The agency has already extended the original deadlines for evaluating and regulating asbestos. The evaluation was supposed to be complete three years after it started in 2016, and the regulations should have been finalized within two years after that. Lawmakers and public health advocates worry, given the chemical industry’s influence, that there will be even further delays or a new ban will be held up in court. (In response, the EPA pointed out that despite an increased workload, its budget for chemical regulation has remained flat for six years. It also said the Trump administration missed deadlines for nine out of the first 10 chemicals, including asbestos, that were to be regulated under the new 2016 law.)
Organizations like the Environmental Defense Fund are calling for the EPA to expedite its ban, especially given the findings in the ProPublica investigation. The “reporting underscores the need to take action to ban chrysotile asbestos, particularly to protect workers,” said Maria Doa, senior director of chemicals policy at the Environmental Defense Fund. “Given the strong, well-established science on the unreasonable risks posed by chrysotile asbestos, we reiterate our call for EPA to expedite its final decision to ban chrysotile asbestos and to require rapid implementation of the ban.”

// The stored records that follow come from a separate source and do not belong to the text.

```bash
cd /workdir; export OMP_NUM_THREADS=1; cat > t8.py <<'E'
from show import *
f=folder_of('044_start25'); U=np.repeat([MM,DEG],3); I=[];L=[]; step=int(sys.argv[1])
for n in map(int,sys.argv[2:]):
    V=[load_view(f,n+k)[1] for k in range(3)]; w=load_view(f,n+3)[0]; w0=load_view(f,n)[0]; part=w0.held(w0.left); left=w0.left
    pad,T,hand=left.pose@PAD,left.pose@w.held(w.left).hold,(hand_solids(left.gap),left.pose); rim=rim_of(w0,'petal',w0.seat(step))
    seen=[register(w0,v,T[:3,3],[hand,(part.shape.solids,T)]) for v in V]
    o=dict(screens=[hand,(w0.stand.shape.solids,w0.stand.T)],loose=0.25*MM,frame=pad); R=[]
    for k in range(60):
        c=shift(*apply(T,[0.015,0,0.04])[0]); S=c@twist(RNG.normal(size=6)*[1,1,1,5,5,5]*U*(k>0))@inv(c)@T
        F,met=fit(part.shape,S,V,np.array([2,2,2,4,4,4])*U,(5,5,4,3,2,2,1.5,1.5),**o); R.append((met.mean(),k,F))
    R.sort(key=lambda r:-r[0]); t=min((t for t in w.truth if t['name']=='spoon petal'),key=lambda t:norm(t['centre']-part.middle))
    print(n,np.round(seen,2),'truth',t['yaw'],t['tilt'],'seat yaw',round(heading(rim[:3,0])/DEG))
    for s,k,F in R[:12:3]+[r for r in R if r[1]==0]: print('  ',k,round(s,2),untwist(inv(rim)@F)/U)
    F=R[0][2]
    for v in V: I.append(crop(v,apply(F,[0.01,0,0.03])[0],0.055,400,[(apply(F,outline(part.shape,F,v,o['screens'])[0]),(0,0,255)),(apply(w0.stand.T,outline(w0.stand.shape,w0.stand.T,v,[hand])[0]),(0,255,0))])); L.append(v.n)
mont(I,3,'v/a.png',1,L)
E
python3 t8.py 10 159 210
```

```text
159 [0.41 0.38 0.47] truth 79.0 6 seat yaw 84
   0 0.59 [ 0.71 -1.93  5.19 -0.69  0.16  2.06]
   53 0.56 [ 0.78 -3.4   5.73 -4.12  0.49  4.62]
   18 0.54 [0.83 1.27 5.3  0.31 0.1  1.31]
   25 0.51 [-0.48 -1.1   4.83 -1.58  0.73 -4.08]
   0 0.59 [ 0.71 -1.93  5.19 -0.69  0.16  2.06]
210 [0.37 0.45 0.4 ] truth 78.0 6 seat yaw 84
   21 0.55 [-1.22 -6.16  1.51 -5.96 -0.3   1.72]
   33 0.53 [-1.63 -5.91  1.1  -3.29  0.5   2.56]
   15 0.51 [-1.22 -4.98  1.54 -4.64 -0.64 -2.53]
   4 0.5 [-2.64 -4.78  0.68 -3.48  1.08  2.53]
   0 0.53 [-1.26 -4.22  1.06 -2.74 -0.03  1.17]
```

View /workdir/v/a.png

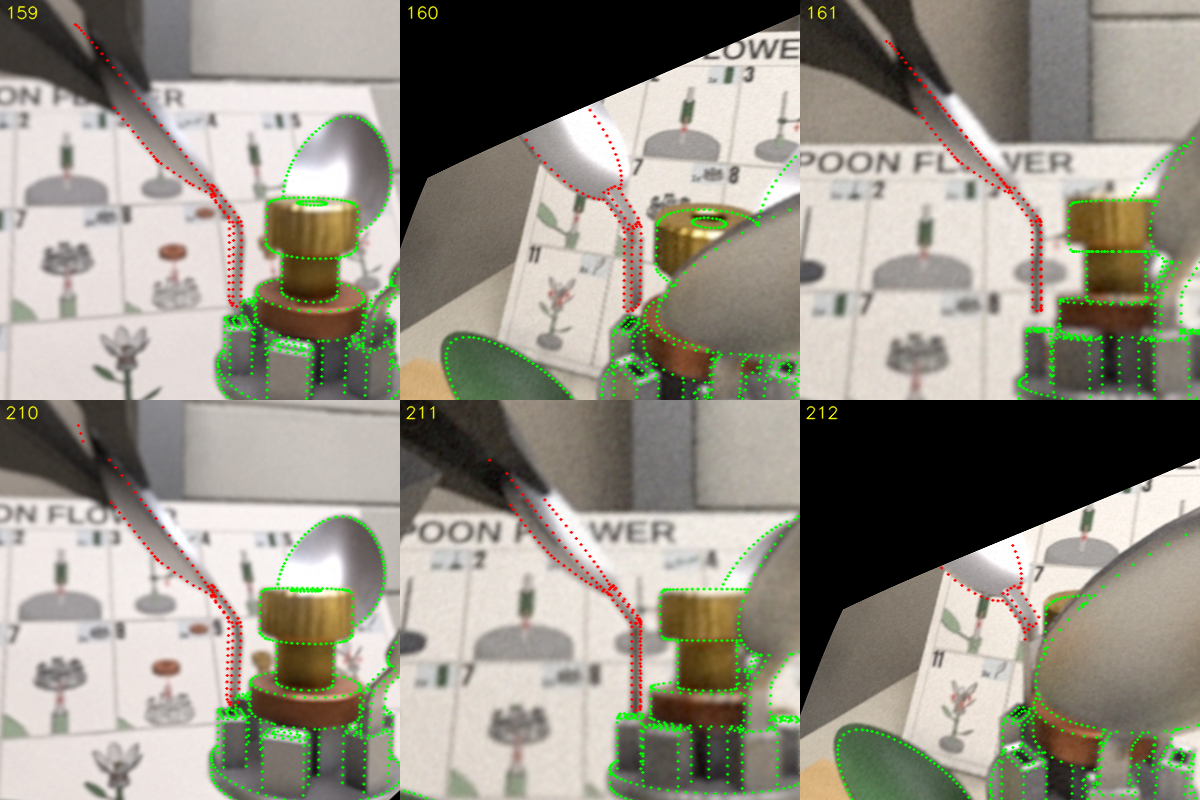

Merkley and Bonamici, along with the Asbestos Disease Awareness Organization, are instead pushing Congress to write a ban into law, which would accelerate the process and make it harder for the industry to overturn it in court. The bill would ban all six known types of asbestos, whereas the EPA rule would only ban the one type primarily used in the U.S.
ProPublica reached out to Sen. Tom Carper, D-Del., and Rep. Frank Pallone, D-N.J., the chairs of the committees where the bill was filed. Carper said he remains “committed to working with our colleagues on both sides of the aisle, as well as advocates and industry stakeholders” on the proposal. Pallone, however, said he believed the EPA will act on asbestos. “I’m confident the Biden Administration takes this public health threat as seriously as I do, and look forward to continuing to work with them to get asbestos banned once and for all,” he said in a statement. The minority leaders of the committees, Sen. Shelley Moore Capito, R-W.Va., and Rep. Cathy McMorris Rodgers, R-Wash., did not respond to questions or provide comment on the conditions at the Niagara Falls plant.